Dive Brief:
- SpartanNash is investing $18.3 million to re-brand 18 Family Fare supermarkets in West Michigan, according to a company press release. The banner has unveiled a new look and expanded offerings under the tagline "keeping it real."
- As part of the re-brand, Family Fare is emphasizing a commitment to value, local products, affordable wellness and socially smart practices. The updated stores will include features like energy-efficient refrigerated cases; the Fresh Divide, which offers fresh-cut produce; and in-store taquerias.
- SpartanNash announced mixed results in its Q1 2019 earnings Monday, reporting a 6.6% net sales growth year-over-year to $2.54 billion.

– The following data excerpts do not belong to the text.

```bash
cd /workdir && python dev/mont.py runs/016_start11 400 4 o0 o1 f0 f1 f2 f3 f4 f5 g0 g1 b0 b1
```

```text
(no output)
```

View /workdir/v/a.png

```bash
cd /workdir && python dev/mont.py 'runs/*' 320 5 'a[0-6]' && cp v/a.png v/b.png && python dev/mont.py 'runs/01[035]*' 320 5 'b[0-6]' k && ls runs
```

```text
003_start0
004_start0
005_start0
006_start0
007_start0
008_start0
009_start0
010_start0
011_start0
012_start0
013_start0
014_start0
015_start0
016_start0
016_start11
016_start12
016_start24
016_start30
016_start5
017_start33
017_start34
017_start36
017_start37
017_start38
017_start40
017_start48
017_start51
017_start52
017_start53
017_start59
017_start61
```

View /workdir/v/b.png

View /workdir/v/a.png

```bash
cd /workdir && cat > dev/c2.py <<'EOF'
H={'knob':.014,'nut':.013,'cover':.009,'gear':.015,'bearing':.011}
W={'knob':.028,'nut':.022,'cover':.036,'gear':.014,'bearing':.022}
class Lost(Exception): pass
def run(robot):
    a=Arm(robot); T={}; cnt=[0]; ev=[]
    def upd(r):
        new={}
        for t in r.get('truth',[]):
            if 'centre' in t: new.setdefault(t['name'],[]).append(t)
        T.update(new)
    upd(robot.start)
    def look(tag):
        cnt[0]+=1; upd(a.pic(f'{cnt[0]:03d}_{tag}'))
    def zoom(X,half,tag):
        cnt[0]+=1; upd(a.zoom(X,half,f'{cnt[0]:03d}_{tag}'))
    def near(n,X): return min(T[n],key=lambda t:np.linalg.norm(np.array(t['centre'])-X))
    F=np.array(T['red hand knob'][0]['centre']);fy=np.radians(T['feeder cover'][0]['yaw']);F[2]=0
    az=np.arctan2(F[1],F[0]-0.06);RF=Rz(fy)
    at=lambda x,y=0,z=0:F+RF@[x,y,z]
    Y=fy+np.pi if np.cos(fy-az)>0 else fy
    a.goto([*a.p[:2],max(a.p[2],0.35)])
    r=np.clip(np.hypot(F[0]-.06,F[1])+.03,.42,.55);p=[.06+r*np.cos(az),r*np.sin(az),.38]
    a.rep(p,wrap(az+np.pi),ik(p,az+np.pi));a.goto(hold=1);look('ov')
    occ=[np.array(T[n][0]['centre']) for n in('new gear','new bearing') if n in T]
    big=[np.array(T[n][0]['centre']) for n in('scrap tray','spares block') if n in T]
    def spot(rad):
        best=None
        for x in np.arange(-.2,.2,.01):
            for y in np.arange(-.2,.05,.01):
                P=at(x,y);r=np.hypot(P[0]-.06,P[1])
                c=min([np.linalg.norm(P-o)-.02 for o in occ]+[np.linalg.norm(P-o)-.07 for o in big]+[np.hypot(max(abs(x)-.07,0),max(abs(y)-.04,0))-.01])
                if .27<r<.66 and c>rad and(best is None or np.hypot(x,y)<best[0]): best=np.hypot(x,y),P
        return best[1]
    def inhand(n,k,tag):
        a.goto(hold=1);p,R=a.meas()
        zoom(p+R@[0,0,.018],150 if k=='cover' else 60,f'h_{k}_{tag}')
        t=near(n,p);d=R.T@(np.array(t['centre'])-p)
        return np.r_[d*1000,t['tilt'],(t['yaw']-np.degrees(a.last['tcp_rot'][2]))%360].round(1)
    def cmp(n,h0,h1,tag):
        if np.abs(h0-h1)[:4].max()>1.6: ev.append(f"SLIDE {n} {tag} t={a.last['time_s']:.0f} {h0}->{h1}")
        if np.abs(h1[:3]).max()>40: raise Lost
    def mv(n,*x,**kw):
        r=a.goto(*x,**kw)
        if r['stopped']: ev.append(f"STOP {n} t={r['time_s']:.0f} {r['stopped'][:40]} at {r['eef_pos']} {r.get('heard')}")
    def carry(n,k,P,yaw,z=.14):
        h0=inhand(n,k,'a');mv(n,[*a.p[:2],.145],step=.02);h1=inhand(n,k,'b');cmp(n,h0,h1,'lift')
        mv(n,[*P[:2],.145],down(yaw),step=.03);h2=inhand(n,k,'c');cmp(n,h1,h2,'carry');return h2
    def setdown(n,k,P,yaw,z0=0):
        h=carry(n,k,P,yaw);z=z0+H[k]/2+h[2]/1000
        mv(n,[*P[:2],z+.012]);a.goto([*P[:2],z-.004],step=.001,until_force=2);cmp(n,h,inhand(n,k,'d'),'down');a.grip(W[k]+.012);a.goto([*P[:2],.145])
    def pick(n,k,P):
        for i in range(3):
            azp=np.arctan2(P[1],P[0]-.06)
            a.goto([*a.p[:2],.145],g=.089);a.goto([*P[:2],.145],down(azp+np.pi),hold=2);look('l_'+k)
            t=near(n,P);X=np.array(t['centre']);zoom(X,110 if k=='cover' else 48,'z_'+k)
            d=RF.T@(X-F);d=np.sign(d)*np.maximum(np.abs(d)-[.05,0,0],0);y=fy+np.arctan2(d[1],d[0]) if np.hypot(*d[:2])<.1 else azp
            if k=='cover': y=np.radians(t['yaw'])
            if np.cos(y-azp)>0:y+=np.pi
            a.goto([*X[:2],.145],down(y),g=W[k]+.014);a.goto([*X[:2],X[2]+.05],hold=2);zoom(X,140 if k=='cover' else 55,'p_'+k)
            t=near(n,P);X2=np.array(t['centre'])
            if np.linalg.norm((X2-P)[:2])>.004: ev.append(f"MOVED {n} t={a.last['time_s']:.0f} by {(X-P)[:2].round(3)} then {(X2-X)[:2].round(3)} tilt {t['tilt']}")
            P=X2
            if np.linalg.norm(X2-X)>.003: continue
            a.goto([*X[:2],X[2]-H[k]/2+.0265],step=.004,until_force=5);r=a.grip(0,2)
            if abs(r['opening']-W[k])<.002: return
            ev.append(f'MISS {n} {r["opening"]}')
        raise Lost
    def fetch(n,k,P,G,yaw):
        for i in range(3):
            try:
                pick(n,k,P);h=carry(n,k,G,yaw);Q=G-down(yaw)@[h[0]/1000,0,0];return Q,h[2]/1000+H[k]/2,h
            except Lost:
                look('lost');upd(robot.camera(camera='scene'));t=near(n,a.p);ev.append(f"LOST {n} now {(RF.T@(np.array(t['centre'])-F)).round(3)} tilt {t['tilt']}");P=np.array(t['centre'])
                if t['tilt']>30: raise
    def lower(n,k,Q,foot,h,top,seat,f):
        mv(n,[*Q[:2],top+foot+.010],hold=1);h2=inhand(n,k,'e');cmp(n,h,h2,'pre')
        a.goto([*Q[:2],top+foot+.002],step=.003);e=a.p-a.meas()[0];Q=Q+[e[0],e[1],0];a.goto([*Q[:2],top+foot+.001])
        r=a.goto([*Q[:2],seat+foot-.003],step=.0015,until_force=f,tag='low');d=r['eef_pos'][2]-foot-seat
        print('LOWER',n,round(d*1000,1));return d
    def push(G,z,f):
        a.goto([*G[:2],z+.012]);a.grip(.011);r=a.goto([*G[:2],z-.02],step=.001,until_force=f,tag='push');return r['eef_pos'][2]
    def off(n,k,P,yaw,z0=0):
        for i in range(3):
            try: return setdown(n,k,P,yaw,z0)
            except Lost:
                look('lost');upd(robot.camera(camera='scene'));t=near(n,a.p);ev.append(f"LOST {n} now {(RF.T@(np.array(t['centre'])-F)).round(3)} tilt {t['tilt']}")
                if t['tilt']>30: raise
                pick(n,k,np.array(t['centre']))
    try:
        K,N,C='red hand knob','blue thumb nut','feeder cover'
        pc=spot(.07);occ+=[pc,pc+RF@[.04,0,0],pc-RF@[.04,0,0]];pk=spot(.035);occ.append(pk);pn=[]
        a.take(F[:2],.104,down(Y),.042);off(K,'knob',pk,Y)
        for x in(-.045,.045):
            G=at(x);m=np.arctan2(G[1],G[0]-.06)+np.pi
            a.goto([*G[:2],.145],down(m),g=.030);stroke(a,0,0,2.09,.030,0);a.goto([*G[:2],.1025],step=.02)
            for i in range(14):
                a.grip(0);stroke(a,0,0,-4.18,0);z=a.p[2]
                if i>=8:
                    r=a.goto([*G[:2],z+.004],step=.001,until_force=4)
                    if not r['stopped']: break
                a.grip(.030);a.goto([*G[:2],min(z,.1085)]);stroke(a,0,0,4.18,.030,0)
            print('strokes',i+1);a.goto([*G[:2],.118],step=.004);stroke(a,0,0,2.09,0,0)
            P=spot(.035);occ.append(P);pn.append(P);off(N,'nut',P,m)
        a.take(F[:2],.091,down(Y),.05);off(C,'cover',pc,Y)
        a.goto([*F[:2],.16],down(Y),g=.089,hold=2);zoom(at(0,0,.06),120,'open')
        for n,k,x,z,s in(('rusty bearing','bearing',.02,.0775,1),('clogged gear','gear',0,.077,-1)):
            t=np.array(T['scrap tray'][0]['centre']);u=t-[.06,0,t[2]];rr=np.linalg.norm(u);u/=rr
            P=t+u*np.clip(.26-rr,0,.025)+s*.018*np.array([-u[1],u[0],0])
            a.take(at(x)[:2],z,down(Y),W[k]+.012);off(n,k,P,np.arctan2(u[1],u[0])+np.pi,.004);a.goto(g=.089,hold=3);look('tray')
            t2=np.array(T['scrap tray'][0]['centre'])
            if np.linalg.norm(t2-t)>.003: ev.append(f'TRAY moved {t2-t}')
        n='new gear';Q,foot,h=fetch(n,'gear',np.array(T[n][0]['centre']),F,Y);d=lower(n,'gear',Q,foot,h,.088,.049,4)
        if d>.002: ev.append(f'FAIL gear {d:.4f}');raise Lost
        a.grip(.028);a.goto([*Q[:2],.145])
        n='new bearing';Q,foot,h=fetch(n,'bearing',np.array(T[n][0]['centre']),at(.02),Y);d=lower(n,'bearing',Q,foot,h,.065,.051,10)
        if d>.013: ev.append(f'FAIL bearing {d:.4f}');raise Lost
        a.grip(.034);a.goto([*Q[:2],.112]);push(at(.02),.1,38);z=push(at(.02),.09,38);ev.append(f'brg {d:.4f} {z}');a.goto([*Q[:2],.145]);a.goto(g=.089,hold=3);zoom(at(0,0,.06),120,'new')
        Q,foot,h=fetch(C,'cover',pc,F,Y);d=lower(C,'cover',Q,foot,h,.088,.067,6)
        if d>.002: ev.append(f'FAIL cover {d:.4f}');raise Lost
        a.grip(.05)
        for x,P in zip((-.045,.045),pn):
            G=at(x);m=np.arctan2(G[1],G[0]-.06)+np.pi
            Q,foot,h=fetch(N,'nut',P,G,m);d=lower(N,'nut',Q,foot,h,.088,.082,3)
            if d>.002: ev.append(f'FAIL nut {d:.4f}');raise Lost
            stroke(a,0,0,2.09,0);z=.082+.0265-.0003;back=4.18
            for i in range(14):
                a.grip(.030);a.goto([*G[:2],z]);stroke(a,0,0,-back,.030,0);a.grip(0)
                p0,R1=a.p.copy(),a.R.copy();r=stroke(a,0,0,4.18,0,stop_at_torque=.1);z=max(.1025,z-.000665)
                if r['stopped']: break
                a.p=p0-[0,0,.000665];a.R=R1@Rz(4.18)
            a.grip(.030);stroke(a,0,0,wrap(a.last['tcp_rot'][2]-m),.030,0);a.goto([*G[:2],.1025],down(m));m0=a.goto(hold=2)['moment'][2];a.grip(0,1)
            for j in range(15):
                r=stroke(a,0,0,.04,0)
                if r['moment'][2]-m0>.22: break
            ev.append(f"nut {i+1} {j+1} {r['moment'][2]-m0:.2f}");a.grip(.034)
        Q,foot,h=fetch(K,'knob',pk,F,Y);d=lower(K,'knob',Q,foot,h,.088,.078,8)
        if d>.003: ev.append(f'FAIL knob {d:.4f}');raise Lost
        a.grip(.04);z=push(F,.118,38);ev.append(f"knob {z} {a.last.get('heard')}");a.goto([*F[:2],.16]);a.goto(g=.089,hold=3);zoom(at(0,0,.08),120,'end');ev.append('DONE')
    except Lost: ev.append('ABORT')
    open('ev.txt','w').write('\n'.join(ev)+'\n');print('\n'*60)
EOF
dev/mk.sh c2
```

Operating earnings were $22.2 million, a drop from $25.7 million a year ago, due in part to lower food distribution and retail margin rates and higher supply chain costs, the company said.
Dive Insight:
SpartanNash has been hard at work to make improvements across its banners as price pressure, operating expenses and competition have hindered the company’s recent performance. This is the second mediocre quarter for SpartanNash, which also missed expectations for Q4 2018, when the top-line business failed to translate to bottom-line growth.
Family Fare is a token banner for SpartanNash, with 88 retail locations serving Michigan, Minnesota, Nebraska, North Dakota, South Dakota, Wisconsin and Wyoming. The chain's store updates, which include more cut fruits and vegetables, new meal solutions and an expanded health and beauty department, began testing in several locations last year before the 18-store rollout.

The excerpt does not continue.